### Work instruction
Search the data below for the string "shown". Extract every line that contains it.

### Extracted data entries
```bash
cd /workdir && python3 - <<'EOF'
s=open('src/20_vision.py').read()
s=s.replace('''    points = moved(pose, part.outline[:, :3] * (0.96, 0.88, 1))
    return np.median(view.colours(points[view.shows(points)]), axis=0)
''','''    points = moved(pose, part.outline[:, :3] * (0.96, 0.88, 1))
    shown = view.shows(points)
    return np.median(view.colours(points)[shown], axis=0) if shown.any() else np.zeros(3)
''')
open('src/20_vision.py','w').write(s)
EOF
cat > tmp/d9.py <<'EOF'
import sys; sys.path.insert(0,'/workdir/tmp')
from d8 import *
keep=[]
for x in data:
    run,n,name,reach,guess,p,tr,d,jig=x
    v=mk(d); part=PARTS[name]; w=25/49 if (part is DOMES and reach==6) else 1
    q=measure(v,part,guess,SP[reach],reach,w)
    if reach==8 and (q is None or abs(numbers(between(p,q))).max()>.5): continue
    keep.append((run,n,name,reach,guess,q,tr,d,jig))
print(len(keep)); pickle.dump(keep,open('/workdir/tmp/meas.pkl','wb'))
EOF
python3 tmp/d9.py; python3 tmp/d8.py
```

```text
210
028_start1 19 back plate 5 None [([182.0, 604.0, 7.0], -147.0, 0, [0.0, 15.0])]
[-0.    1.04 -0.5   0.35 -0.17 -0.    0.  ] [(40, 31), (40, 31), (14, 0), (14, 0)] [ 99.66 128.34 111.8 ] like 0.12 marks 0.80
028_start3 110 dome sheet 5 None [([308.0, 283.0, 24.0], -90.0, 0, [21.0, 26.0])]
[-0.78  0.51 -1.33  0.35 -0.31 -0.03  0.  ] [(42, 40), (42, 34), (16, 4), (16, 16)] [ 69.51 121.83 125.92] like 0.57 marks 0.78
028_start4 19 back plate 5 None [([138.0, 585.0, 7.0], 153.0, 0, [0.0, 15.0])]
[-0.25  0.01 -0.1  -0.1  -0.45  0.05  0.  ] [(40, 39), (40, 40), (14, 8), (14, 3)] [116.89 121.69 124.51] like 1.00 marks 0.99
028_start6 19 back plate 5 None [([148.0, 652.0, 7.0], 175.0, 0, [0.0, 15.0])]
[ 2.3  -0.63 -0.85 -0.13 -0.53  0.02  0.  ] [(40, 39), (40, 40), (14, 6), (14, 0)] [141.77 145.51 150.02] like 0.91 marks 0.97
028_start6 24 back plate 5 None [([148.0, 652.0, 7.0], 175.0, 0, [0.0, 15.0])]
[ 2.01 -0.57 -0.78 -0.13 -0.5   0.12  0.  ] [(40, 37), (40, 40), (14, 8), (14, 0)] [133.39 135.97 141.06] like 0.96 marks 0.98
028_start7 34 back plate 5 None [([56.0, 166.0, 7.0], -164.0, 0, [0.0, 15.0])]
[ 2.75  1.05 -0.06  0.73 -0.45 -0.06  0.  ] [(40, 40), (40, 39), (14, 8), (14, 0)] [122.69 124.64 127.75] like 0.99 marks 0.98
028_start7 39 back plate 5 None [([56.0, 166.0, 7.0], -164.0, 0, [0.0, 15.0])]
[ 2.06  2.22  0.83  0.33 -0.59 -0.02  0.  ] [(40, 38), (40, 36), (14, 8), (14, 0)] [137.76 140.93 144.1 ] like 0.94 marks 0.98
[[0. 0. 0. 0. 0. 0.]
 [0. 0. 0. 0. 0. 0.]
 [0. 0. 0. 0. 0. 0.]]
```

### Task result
    shown = view.shows(points)
    return np.median(view.colours(points)[shown], axis=0) if shown.any() else np.zeros(3)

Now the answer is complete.